Martin Haar, Redakteur bei den den Stuttgarter Nachrichten Foto: Thomas Krämer

Der letzte Pressestammtisch hat sich mit der neuen Einkaufwelt in Stuttgart beschäftigt. Martin Haar von den Stuttgarter Nachrichten sprach über die Veränderungen durch die neuen Zentren Gerber und Milaneo.

Möhringen/Echterdingen - Auf eine Postkarte wird man das Milaneo sicherlich niemals drucken. So hässlich wie das ist.“ Das sagte ein Zuhörer beim letzten Pressestammtisch des Stadtseniorenrates und der Filder-Zeitung in der Echterdinger Zehntscheuer. Zu Gast war Martin Haar, Lokalredakteur bei den Stuttgarter Nachrichten. Sein Thema: Milaneo, Gerber und viel mehr. Wo kommen die Kunden für Stuttgarts neue Einkaufsparadiese her?

Nicht nur Nachteile durch die neuen Großen

Der Referent machte anhand von Zahlen deutlich, wie sich die Einkaufswelt in der Landeshauptstadt nach der Eröffnung der beiden Zentren verändert hat. Die Verkaufsfläche in der Innenstadt habe sich dadurch um 90 000 Quadratmeter auf insgesamt 450 000 Quadratmeter vergrößert. Das entspreche einem Zuwachs von 25 Prozent. „Das kann eigentlich nicht ohne Auswirkungen auf die kleinen, von den Eigentümern geführten Geschäfte bleiben“, sagte Haar. Der Redakteur machte aber auch deutlich, dass die Zentren nicht nur Nachteile brächten. Der extrem hohe Quadratmeter-Mietpreis in der Innenstadt könne durch die etwas moderateren Preise in den Zentren womöglich sinken. „Ob dies so kommt, ist ungewiss.“ Stuttgart habe eine enorme Sogwirkung auch auf die Konsumenten in der Region. Das Gerber und das Milaneo schielten auf rund 2,9 Millionen Menschen in und im Umfeld der Landeshauptstadt. Was die Attraktivität als Einkaufsstadt betreffe, liege Stuttgart deutschlandweit auf Rang vier.

„Bis heute fragen sich kritische Geister: Wie konnte der damalige Oberbürgermeister Wolfgang Schuster und sein Gemeinderat diesen Projekten zustimmen?“, sagte Haar.
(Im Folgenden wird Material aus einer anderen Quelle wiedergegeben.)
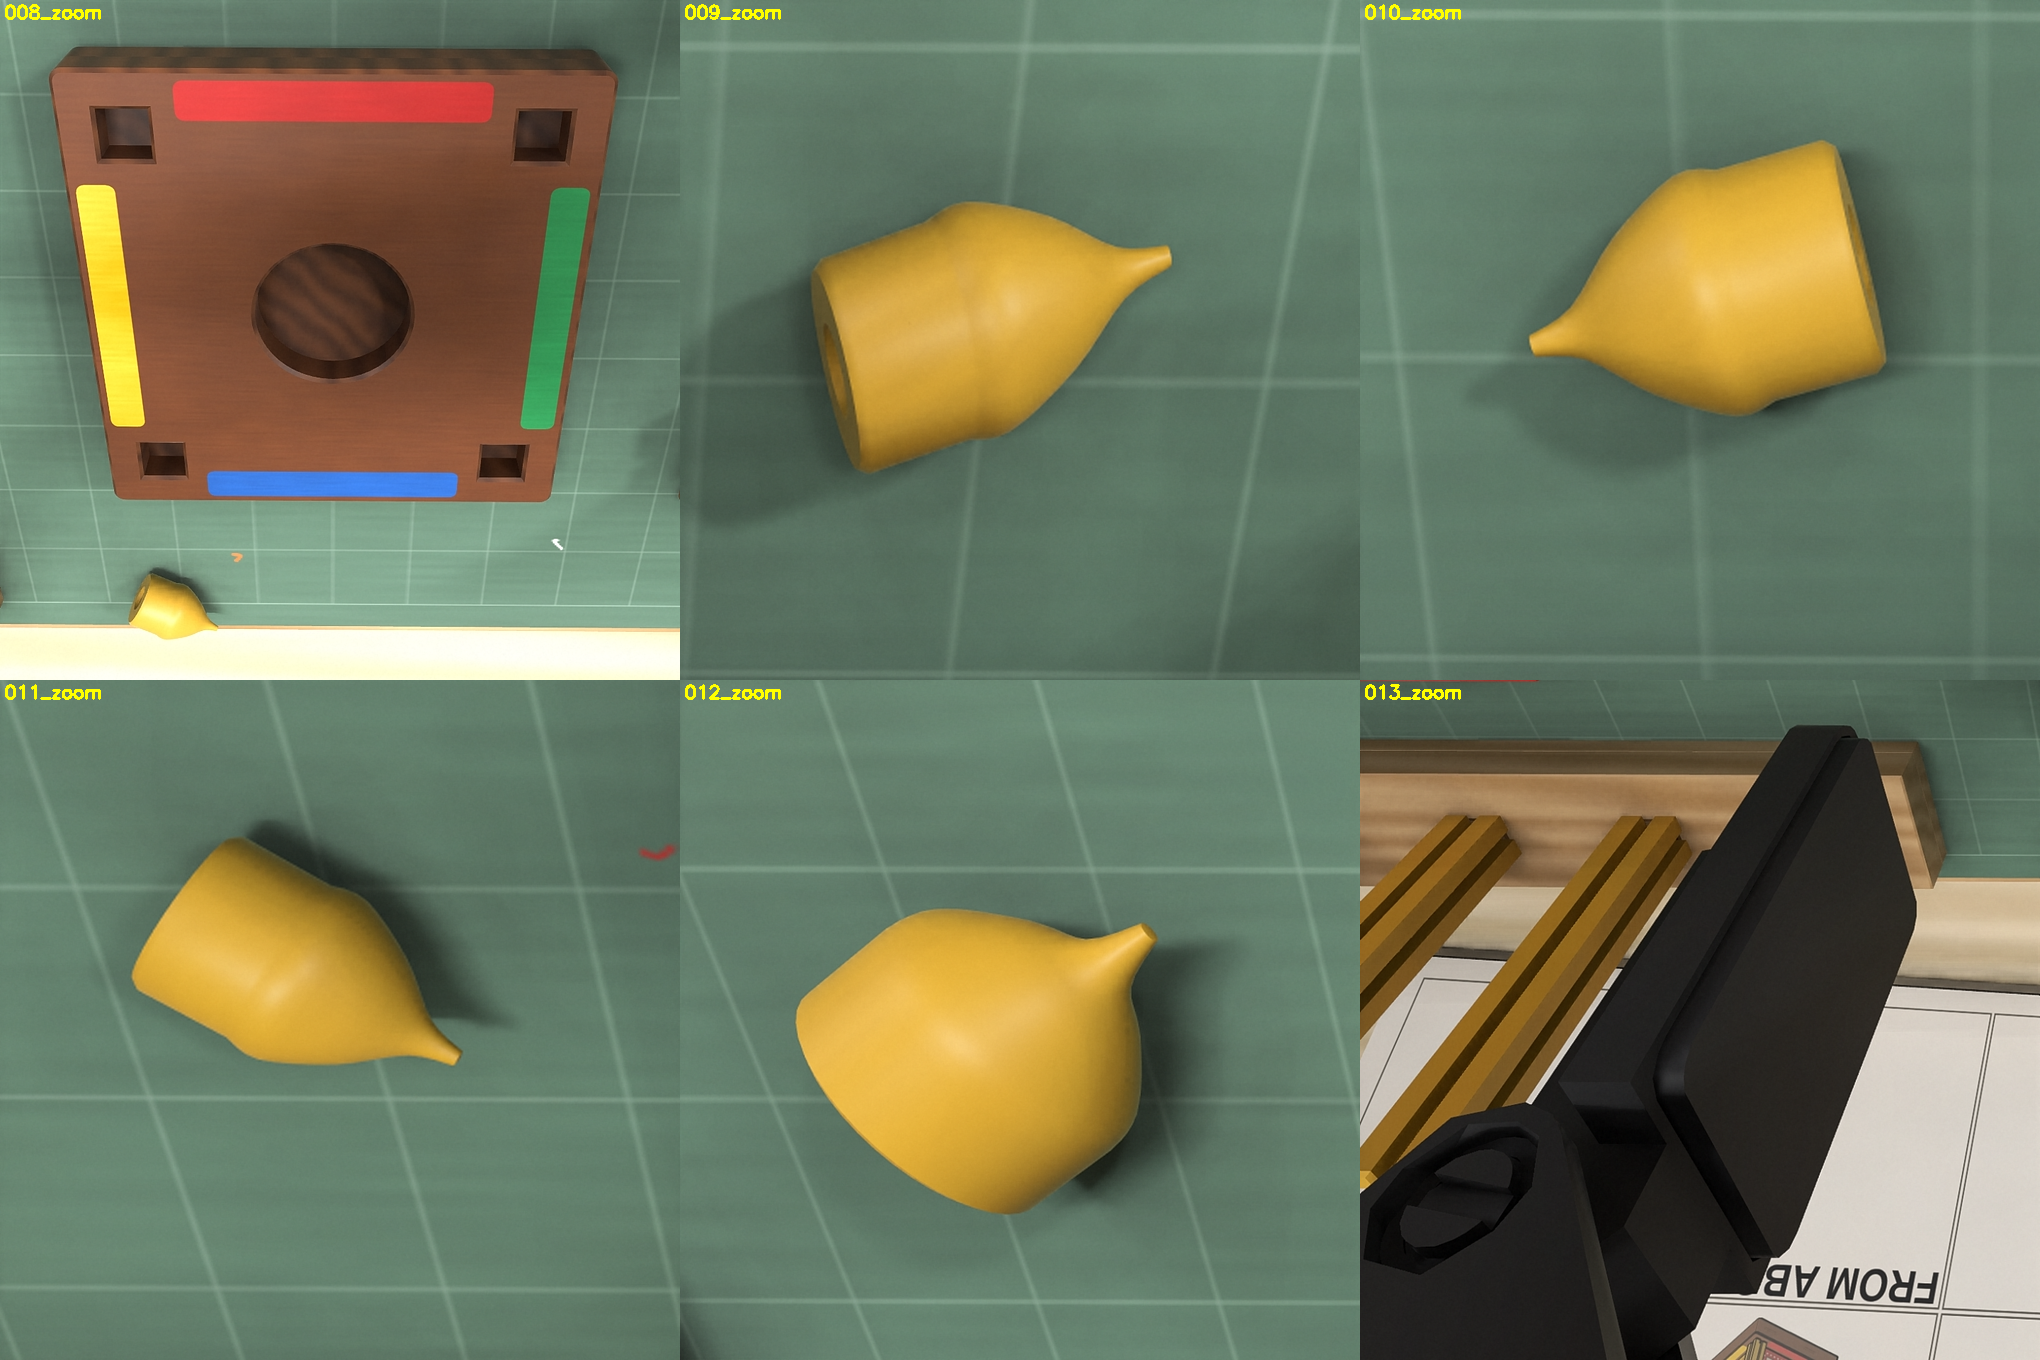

Der aktuelle OB Fritz Kuhn mache dagegen aus seinem Herzen keine Mördergrube: „Ich hätte diese Zentren nie bauen lassen.“

Für die Zukunft braucht es eine gemeinsame Strategie

Doch nach den Worten des Referenten ist dies teilweise eine rückwärtsgewandte Diskussion. Die Zentren seien nun einmal da. Die Frage sei eher, wie die negativen Auswirkungen auf den innerstädtischen Einzelhandel verringert werden können. Noch in dieser Woche würden sich die Inhaber der eigentümergeführten Geschäfte treffen, um eine gemeinsame Strategie gegen ein mögliches Ladensterben zu erarbeiten.

Aber ob sich die beiden Zentren nachhaltig durchsetzen können, kann die Kommunalpolitik nach heutigem Stand nur noch bedingt beeinflussen. Und auch die Konkurrenz im Einzelhandel wird sich der Entwicklung stellen müssen.

„Letztlich aber geben Sie selbst die Antwort auf diese Frage“, sagte Martin Haar den Zuhörern in der Zehntscheuer. „Ihr Konsumverhalten wird zeigen, wohin die Reise geht.“

Der nächste Pressestammtisch in der Echterdinger Zehntscheuer, Maiergasse 8, findet am Dienstag, 11. November, 10 Uhr, statt. Die Referentin ist Barbara Thurner-Fromm, stellvertretende Politikchefin bei der Stuttgarter Zeitung. Ihr Thema: 25 Jahre nach dem Mauerfall – Ist jetzt endlich zusammen gewachsen, was zusammen gehört?